A Chinese friend and I had a talk about marriage recently. He is 32 but looks a spritely 26, handsome, and manages a chain of hotels in the southern provincial capital of Fuzhou. Like me, he had recently broken up with his girlfriend of the last three years. Part of the reason, he told me, was because he felt the pressure of marriage creeping up, but he hadn’t made the necessary preparations. He said that in China, in addition to paying a large dowry, a man must be able to provide a car, a house, and a reliable stream of income for his bride-to-be.
“What is required in your country for marriage?” he asked me. I could tell he was looking for commiseration. Though there is little argument that having a financially-sound foundation for marriage is important, there seemed something bigger at stake. At the risk of sounding insensitive, I answered.
“Love,” I told him, as non-naively as I could muster. It felt like a significant thing to leave out. Maybe we are all tainted by our own cultural upbringing. But was that something so hard to reconcile?
Back in the conference room, the host of the company training finally made it to his point. He said that the ORID method could also be applied in a multitude of different work contexts: everything from expressing a conflicting opinion to asking a boss for a raise.
“Regardless of the situation, it is essential to plainly articulate the reasons behind everything you do,” the host mused. He extended a hand to the man from the first table. “Perhaps if our friend had used this strategy, he might already be married today!” The audience crackled with laughter, and even the man himself couldn’t help flashing a smile.

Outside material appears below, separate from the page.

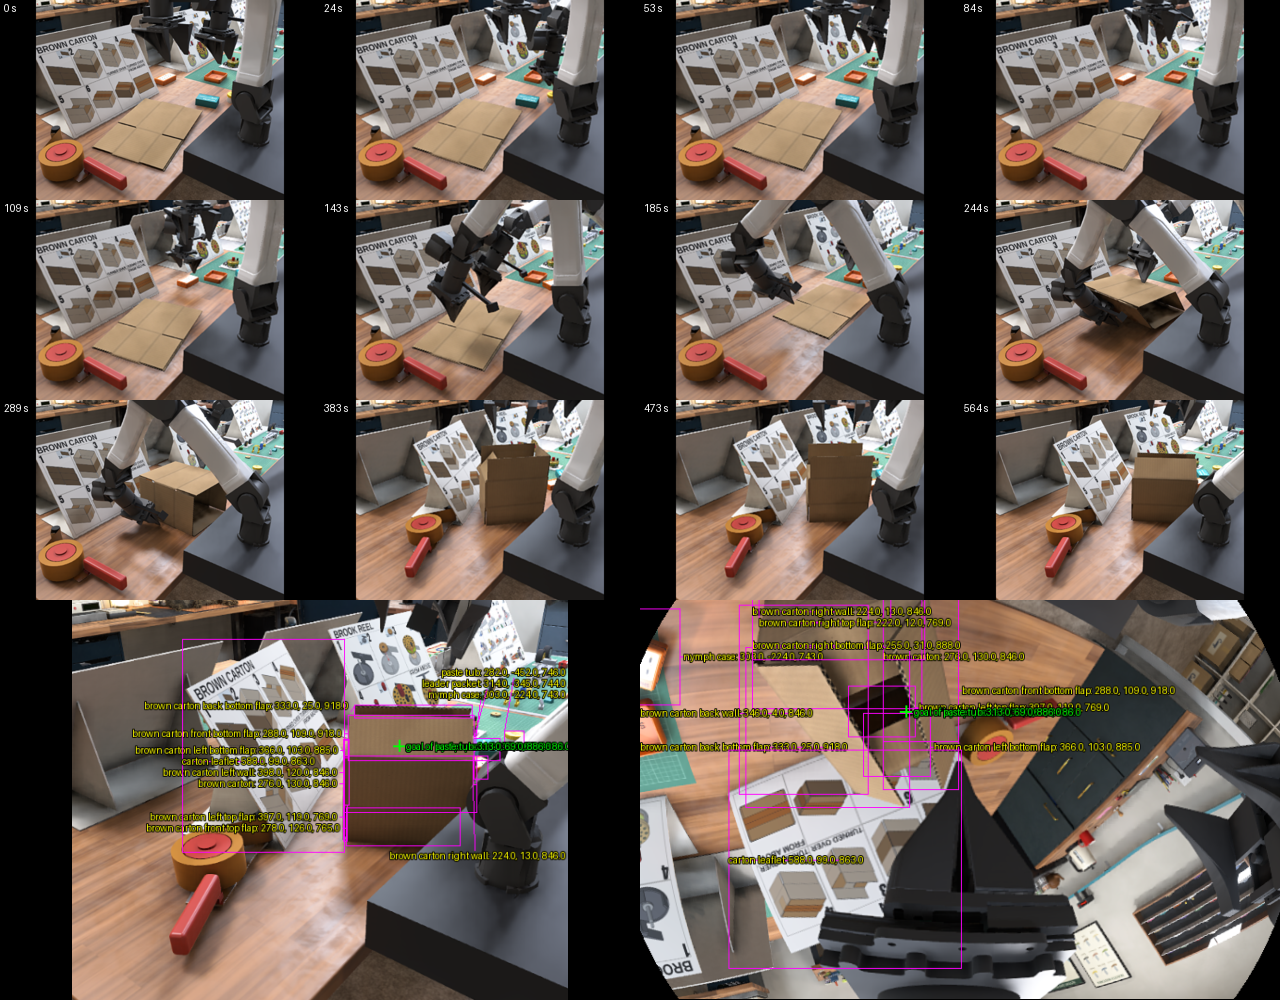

In reality, the host didn’t need a PowerPoint presentation to state this fact. Nor did he need a two-hour-long training session. In order to do anything, individuals must have the capacity to request the things they want of the world – of their peers, of their superiors, and especially of themselves. Communication is about making clear our intentions—the confidence to undertake a romantic union, the bravery to admit something embarrassing to a roomful of new colleagues, the courage to end a three-year relationship because you recognize, in the deepest, truest part of your heart, that the love you once had is no longer there.
As the training came to a close, the host announced the final item on the program: the awards ceremony. As had become customary in company trainings, prizes were given to select attendees as a way to encourage participation. The host gave a hand as he called up the jilted bachelor to collect his prize. When the man reached the podium, he delivered a mock Oscar acceptance speech, and the room let out a collective laugh. As he exited the stage, two women at the next table over lowered their heads and blushed. The man left the training with a package of green tea leaves, delicate and fine – perfect for receiving company.